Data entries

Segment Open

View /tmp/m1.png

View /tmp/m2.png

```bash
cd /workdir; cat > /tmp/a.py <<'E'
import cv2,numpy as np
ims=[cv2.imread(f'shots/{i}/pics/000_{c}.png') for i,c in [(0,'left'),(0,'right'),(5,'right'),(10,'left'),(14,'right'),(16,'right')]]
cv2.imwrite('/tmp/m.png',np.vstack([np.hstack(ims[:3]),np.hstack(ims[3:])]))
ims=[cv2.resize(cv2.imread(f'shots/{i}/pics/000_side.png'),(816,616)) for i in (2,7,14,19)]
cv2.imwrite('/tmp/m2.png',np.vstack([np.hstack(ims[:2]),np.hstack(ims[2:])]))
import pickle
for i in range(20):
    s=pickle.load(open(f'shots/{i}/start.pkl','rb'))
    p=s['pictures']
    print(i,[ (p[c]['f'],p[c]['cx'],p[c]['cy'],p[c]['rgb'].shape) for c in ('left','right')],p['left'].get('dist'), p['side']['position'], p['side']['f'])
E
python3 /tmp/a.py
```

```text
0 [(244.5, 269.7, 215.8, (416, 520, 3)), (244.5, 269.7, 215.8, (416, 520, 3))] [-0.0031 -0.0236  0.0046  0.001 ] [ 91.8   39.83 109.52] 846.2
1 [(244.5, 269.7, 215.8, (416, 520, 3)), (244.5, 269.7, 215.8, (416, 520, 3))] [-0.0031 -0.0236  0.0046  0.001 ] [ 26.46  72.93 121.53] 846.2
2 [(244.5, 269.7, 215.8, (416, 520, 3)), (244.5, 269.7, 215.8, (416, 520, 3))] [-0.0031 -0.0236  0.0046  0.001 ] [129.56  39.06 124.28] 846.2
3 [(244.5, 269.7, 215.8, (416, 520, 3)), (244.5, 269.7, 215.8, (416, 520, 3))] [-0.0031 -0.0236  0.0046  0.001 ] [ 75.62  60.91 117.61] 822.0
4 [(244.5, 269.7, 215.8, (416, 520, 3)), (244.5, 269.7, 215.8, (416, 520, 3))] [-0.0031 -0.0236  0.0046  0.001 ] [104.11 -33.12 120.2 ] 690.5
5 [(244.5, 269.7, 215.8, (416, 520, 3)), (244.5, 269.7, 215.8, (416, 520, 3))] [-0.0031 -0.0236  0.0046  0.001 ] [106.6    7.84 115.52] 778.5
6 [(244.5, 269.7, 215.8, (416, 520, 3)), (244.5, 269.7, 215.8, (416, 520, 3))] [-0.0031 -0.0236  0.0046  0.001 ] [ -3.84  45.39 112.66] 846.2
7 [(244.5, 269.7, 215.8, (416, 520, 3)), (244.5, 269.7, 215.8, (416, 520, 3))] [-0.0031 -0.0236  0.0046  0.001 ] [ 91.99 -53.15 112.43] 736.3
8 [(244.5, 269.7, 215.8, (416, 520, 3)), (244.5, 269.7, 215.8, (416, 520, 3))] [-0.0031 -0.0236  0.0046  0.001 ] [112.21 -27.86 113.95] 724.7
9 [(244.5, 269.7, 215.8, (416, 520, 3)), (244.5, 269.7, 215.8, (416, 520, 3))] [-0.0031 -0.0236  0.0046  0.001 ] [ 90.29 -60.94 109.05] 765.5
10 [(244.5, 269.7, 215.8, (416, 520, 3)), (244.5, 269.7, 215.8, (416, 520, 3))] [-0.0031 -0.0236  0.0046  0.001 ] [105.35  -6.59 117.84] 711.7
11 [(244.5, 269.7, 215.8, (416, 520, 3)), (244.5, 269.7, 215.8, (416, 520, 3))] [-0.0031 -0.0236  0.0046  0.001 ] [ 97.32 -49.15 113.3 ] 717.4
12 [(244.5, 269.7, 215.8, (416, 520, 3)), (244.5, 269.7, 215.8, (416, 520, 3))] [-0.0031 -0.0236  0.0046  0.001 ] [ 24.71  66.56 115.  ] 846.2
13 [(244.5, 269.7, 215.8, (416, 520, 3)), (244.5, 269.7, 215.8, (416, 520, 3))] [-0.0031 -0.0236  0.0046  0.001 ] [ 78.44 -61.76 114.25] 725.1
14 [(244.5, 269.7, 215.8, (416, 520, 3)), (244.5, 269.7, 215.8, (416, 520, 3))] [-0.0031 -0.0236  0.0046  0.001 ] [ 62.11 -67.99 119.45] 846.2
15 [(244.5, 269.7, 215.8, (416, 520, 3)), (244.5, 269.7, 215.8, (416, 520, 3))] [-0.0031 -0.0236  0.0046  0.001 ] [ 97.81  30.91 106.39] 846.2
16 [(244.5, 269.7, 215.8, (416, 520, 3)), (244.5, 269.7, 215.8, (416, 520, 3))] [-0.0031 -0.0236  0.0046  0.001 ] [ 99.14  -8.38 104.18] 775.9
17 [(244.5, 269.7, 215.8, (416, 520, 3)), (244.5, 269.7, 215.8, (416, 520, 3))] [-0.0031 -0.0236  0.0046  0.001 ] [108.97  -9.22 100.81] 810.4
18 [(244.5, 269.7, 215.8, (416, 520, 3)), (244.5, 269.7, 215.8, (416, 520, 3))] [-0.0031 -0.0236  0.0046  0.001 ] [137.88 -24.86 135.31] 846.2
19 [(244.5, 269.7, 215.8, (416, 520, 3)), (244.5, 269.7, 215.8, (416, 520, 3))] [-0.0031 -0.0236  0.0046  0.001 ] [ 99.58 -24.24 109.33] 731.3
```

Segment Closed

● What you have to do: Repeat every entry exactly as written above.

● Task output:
View /tmp/m1.png

View /tmp/m2.png

```bash
cd /workdir; cat > /tmp/a.py <<'E'
import cv2,numpy as np
ims=[cv2.imread(f'shots/{i}/pics/000_{c}.png') for i,c in [(0,'left'),(0,'right'),(5,'right'),(10,'left'),(14,'right'),(16,'right')]]
cv2.imwrite('/tmp/m.png',np.vstack([np.hstack(ims[:3]),np.hstack(ims[3:])]))
ims=[cv2.resize(cv2.imread(f'shots/{i}/pics/000_side.png'),(816,616)) for i in (2,7,14,19)]
cv2.imwrite('/tmp/m2.png',np.vstack([np.hstack(ims[:2]),np.hstack(ims[2:])]))
import pickle
for i in range(20):
    s=pickle.load(open(f'shots/{i}/start.pkl','rb'))
    p=s['pictures']
    print(i,[ (p[c]['f'],p[c]['cx'],p[c]['cy'],p[c]['rgb'].shape) for c in ('left','right')],p['left'].get('dist'), p['side']['position'], p['side']['f'])
E
python3 /tmp/a.py
```

```text
0 [(244.5, 269.7, 215.8, (416, 520, 3)), (244.5, 269.7, 215.8, (416, 520, 3))] [-0.0031 -0.0236  0.0046  0.001 ] [ 91.8   39.83 109.52] 846.2
1 [(244.5, 269.7, 215.8, (416, 520, 3)), (244.5, 269.7, 215.8, (416, 520, 3))] [-0.0031 -0.0236  0.0046  0.001 ] [ 26.46  72.93 121.53] 846.2
2 [(244.5, 269.7, 215.8, (416, 520, 3)), (244.5, 269.7, 215.8, (416, 520, 3))] [-0.0031 -0.0236  0.0046  0.001 ] [129.56  39.06 124.28] 846.2
3 [(244.5, 269.7, 215.8, (416, 520, 3)), (244.5, 269.7, 215.8, (416, 520, 3))] [-0.0031 -0.0236  0.0046  0.001 ] [ 75.62  60.91 117.61] 822.0
4 [(244.5, 269.7, 215.8, (416, 520, 3)), (244.5, 269.7, 215.8, (416, 520, 3))] [-0.0031 -0.0236  0.0046  0.001 ] [104.11 -33.12 120.2 ] 690.5
5 [(244.5, 269.7, 215.8, (416, 520, 3)), (244.5, 269.7, 215.8, (416, 520, 3))] [-0.0031 -0.0236  0.0046  0.001 ] [106.6    7.84 115.52] 778.5
6 [(244.5, 269.7, 215.8, (416, 520, 3)), (244.5, 269.7, 215.8, (416, 520, 3))] [-0.0031 -0.0236  0.0046  0.001 ] [ -3.84  45.39 112.66] 846.2
7 [(244.5, 269.7, 215.8, (416, 520, 3)), (244.5, 269.7, 215.8, (416, 520, 3))] [-0.0031 -0.0236  0.0046  0.001 ] [ 91.99 -53.15 112.43] 736.3
8 [(244.5, 269.7, 215.8, (416, 520, 3)), (244.5, 269.7, 215.8, (416, 520, 3))] [-0.0031 -0.0236  0.0046  0.001 ] [112.21 -27.86 113.95] 724.7
9 [(244.5, 269.7, 215.8, (416, 520, 3)), (244.5, 269.7, 215.8, (416, 520, 3))] [-0.0031 -0.0236  0.0046  0.001 ] [ 90.29 -60.94 109.05] 765.5
10 [(244.5, 269.7, 215.8, (416, 520, 3)), (244.5, 269.7, 215.8, (416, 520, 3))] [-0.0031 -0.0236  0.0046  0.001 ] [105.35  -6.59 117.84] 711.7
11 [(244.5, 269.7, 215.8, (416, 520, 3)), (244.5, 269.7, 215.8, (416, 520, 3))] [-0.0031 -0.0236  0.0046  0.001 ] [ 97.32 -49.15 113.3 ] 717.4
12 [(244.5, 269.7, 215.8, (416, 520, 3)), (244.5, 269.7, 215.8, (416, 520, 3))] [-0.0031 -0.0236  0.0046  0.001 ] [ 24.71  66.56 115.  ] 846.2
13 [(244.5, 269.7, 215.8, (416, 520, 3)), (244.5, 269.7, 215.8, (416, 520, 3))] [-0.0031 -0.0236  0.0046  0.001 ] [ 78.44 -61.76 114.25] 725.1
14 [(244.5, 269.7, 215.8, (416, 520, 3)), (244.5, 269.7, 215.8, (416, 520, 3))] [-0.0031 -0.0236  0.0046  0.001 ] [ 62.11 -67.99 119.45] 846.2
15 [(244.5, 269.7, 215.8, (416, 520, 3)), (244.5, 269.7, 215.8, (416, 520, 3))] [-0.0031 -0.0236  0.0046  0.001 ] [ 97.81  30.91 106.39] 846.2
16 [(244.5, 269.7, 215.8, (416, 520, 3)), (244.5, 269.7, 215.8, (416, 520, 3))] [-0.0031 -0.0236  0.0046  0.001 ] [ 99.14  -8.38 104.18] 775.9
17 [(244.5, 269.7, 215.8, (416, 520, 3)), (244.5, 269.7, 215.8, (416, 520, 3))] [-0.0031 -0.0236  0.0046  0.001 ] [108.97  -9.22 100.81] 810.4
18 [(244.5, 269.7, 215.8, (416, 520, 3)), (244.5, 269.7, 215.8, (416, 520, 3))] [-0.0031 -0.0236  0.0046  0.001 ] [137.88 -24.86 135.31] 846.2
19 [(244.5, 269.7, 215.8, (416, 520, 3)), (244.5, 269.7, 215.8, (416, 520, 3))] [-0.0031 -0.0236  0.0046  0.001 ] [ 99.58 -24.24 109.33] 731.3
```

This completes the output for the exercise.